Researchers Develop Novel Drop-on-Demand Bioprinting Technique

Medical scientists have made enormous progress in bioprinting. The mere reality that they have advanced far enough to sustain tissue in a lab—as well as implanting it into the human body for successful treatment—is astonishing. The world of 3D printing and bioprinting continues to escalate in progress as researchers break through limitations and barriers. Now, a research team has developed a novel drop-on-demand method for bioprinting cells with a low energy nanosecond laser, and their findings published in ‘Drop-on-demand cell bioprinting via Laser Induced Side Transfer (LIST).’

Growing cells and keeping them alive is difficult, to say the least, requiring the suitable formulation of materials and printing techniques; in fact, most technology today lacks the comprehensive capability for fabrication with bio-inks. Viscosity is a major problem as most bioprinting is performed via nozzles. This type of technology requires lower viscosity if fragile cells are to survive being extruded.

In this study, the researchers introduce the LIST technique, generating microbubbles at the end of a glass microcapillary. This action results in the ejection of a micro-jet filled with cells, in a direction perpendicular to the irradiation axis.

Overview of LIST (a) Schematic side view representation of LIST bioprinting (left) and indicative high-speed imaging of bio-ink ejection (right). The distal end of the capillary and the substrate have been identified with numbers. (b) Detailed schematic of the LIST bioprinting setup.

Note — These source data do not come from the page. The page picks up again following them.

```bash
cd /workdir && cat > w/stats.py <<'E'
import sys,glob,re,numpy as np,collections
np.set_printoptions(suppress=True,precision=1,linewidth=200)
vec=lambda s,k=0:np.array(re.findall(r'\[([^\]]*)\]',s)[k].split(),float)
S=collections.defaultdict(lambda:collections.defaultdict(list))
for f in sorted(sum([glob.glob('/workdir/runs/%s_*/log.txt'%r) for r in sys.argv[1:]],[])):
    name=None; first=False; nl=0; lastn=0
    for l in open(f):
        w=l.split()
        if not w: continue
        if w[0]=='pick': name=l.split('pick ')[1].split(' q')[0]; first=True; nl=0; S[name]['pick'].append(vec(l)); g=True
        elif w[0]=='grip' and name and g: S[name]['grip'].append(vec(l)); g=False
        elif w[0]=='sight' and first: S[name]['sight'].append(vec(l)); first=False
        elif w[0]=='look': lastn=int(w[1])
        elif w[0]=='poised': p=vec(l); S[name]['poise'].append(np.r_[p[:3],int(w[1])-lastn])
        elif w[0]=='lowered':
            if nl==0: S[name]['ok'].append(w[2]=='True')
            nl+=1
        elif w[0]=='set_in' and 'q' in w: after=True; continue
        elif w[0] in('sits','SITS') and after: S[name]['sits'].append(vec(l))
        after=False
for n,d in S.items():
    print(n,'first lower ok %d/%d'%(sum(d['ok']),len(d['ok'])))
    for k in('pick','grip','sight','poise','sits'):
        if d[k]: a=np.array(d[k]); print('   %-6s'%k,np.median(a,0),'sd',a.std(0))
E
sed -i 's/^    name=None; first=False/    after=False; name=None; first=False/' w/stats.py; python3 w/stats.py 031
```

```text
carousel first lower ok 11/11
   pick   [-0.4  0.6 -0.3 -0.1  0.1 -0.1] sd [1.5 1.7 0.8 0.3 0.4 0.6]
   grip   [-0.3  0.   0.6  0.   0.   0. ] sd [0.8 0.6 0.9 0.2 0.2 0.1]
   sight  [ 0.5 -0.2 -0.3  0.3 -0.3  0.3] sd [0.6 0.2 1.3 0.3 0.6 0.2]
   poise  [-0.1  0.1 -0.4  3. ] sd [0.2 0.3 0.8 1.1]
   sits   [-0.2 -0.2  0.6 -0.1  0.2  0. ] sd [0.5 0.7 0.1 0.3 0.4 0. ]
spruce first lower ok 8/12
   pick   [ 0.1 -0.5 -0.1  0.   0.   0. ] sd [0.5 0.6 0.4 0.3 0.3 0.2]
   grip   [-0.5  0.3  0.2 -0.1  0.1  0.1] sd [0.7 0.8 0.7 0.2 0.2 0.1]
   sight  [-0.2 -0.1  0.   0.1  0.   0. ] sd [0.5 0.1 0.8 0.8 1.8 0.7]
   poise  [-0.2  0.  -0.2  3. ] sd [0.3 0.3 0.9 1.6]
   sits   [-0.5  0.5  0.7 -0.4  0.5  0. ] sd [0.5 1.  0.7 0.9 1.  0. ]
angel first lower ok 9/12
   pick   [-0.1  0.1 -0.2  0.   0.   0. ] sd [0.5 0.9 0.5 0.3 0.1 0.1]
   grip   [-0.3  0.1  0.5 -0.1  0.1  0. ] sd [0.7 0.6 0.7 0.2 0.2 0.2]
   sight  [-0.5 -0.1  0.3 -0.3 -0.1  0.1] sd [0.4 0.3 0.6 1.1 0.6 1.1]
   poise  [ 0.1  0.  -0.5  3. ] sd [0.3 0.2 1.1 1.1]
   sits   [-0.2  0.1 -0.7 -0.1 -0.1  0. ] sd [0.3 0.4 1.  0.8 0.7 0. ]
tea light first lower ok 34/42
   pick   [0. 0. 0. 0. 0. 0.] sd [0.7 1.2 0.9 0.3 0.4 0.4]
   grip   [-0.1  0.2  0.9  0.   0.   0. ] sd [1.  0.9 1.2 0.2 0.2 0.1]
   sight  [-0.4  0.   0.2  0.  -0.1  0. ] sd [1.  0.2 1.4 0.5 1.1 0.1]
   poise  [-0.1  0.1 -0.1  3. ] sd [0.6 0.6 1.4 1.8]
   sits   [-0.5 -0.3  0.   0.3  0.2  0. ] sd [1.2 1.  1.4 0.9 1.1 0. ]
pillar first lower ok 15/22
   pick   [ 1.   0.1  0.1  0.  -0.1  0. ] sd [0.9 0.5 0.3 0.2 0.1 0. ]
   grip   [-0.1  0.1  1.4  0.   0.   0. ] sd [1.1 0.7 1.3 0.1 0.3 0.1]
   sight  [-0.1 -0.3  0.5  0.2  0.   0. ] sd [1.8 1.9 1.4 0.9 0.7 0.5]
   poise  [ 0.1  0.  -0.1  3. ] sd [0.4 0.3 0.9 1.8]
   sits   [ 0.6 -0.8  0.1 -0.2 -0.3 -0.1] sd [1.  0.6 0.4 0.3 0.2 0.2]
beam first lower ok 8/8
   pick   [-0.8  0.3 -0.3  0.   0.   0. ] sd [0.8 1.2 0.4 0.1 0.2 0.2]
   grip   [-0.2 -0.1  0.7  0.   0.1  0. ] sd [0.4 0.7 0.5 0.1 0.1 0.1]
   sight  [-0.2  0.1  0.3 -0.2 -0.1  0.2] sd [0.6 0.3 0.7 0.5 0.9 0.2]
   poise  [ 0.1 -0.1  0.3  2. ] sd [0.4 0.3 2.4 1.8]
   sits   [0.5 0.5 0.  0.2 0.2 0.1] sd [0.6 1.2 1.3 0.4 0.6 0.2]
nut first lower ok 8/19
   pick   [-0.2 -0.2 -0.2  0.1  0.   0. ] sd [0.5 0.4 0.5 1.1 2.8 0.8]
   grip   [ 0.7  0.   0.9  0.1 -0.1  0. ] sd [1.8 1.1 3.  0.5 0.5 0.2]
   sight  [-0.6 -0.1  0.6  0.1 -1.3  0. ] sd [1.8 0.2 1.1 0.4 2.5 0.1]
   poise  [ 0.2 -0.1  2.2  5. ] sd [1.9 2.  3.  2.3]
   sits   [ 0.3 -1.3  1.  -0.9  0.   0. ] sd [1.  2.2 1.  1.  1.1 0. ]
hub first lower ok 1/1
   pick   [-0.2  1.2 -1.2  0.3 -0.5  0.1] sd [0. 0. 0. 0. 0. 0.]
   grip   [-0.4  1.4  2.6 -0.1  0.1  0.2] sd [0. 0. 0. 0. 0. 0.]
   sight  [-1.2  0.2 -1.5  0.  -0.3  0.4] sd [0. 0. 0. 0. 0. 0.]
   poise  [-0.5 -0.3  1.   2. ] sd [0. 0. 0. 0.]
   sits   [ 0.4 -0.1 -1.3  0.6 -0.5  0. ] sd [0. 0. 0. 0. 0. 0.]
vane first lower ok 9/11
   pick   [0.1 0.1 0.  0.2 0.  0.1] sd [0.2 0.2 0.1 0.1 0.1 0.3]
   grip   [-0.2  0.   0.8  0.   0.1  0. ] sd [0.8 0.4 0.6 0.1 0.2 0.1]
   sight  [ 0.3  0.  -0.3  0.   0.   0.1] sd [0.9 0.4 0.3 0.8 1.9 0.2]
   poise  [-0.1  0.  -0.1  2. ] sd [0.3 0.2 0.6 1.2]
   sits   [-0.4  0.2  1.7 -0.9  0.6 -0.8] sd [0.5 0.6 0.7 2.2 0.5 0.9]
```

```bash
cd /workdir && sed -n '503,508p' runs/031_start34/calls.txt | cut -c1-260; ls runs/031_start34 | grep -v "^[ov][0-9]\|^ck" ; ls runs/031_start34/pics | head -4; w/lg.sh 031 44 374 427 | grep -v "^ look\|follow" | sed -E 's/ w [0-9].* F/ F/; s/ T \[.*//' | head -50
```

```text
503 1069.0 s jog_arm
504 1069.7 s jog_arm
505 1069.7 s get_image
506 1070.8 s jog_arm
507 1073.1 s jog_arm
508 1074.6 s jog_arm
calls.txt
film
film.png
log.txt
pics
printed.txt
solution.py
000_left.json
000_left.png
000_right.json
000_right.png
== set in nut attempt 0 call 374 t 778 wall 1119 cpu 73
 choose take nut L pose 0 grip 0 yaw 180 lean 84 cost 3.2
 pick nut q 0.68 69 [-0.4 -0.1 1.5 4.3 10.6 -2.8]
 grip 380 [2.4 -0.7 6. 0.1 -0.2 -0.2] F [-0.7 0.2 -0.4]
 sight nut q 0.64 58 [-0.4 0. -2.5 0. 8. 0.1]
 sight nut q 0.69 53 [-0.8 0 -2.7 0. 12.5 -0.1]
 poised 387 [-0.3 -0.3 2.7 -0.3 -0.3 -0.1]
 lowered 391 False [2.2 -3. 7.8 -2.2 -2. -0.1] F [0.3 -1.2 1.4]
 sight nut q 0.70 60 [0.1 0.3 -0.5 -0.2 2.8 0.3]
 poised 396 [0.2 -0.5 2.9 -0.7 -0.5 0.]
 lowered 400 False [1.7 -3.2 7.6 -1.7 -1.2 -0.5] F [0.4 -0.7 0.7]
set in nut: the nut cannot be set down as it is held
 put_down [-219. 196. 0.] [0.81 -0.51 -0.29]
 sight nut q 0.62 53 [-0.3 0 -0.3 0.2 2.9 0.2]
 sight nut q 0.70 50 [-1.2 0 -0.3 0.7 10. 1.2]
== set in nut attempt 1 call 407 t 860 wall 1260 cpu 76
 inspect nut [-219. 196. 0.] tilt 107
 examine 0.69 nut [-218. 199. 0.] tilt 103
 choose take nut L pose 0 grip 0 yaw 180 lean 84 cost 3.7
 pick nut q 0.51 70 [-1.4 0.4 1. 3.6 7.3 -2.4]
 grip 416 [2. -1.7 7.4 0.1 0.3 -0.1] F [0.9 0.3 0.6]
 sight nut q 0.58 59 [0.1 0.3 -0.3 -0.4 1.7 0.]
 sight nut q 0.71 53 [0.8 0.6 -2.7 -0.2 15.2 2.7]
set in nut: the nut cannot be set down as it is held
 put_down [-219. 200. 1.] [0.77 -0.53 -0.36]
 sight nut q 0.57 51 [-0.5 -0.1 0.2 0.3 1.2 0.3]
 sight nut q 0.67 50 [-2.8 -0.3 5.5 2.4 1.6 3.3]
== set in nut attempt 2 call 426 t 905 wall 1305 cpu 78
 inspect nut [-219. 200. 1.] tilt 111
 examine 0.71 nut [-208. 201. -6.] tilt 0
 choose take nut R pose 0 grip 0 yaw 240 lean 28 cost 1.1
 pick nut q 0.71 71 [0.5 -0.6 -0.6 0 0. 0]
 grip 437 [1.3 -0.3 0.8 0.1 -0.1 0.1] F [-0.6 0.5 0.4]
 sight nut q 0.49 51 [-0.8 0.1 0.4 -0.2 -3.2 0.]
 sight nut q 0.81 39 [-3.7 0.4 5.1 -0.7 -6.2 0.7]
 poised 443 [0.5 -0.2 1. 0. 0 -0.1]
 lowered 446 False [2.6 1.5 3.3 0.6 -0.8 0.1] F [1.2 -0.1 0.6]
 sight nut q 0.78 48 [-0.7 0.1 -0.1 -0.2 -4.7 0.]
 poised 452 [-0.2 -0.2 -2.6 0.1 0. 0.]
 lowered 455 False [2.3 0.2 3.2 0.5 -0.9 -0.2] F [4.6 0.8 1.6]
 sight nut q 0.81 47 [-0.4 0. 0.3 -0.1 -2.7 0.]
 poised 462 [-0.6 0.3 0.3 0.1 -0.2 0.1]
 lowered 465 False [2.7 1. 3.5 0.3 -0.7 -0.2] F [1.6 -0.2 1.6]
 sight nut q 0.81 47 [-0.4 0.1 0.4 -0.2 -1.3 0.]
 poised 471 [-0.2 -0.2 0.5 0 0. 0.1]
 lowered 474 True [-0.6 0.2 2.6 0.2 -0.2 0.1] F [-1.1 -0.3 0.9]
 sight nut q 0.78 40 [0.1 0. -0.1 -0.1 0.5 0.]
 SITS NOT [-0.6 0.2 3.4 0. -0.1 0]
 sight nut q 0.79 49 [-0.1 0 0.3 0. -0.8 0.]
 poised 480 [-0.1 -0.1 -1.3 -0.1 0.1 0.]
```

Sequences of snapshots showing micro-jet evolution and drop formation for different laser energies. The laser pulse was focused at the middle point of the capillary and 500 μm above its distal end.

While refining the process, the researchers noted the best conditions for bioprinting a human umbilical vein endothelial cell (HUVEC), with success at a 30Hz repetition rate and very little loss of viability. The automated LIST setup is comprised of:

• Laser beam delivery system
• Drop-on demand unit
• Micro-jet visualization system
• MATLAB automation and control via a graphical user interface (GUI)

To optimize printing, the researchers experimented with laser energy, varying it from 90 μJ (i.e., ejection threshold) to 130 μJ. In this specific process, the bio-ink jets were considered “less energetic,” and unable to penetrate the substrate. In some cases, the droplets bounced back in terms of decreased energy, with higher energy “splashing” behavior exhibited and different levels of relaxation occurring at varying contact angles. This type of behavior was discovered in LIFT micro-jets too.

(a) The dependence of the bio-ink jet front position on the laser energy. Gray symbols represent data points and black lines represent the best-ftted curve. N=10 (per energy). (b) The dependence of the droplet volume (dotted line) and droplet diameter (solid line) on the laser energy. N=10 (per energy).

(a) Optical microscopy images of LIST-printed HUVECs for various laser energies. (b) The number of cells per droplet for various laser energies.

A continual 500 μm distance between the laser focus position and the capillary distal end was used in this study, but the researchers suggested LIST performance could be better optimized with the “fine-tuning” of the parameter. While cells were still highly viable after printing, with a droplet size of 165 μm, the researchers recommended further experimentation with thinner microcapillaries or varying of viscosity. LIST is an adaptable technology, but range and issues with viscosity bear more study.

“LIST is technically uncomplicated and can foster 3D printing applications,” concluded the researchers. “It can potentially cover a technological gap in bioprinting technologies, between ink-jet printing and LIFT, as it could not only print bio-inks of high-viscosity but also support 3D printing of constructs with clinically relevant size.”

(a,b) Fluorescence microscopy images of LIST printed cells at 90 μJ. (c) Combined imaging channels, including algorithm-generated cell labeling marks. Green crosses indicate live cells and red crosses indicate dead cells. (d) The dependence of the HUVEC cell viability on the laser energy for 0, 1, and 3-days post-printing.
Nd indicates the number of droplets.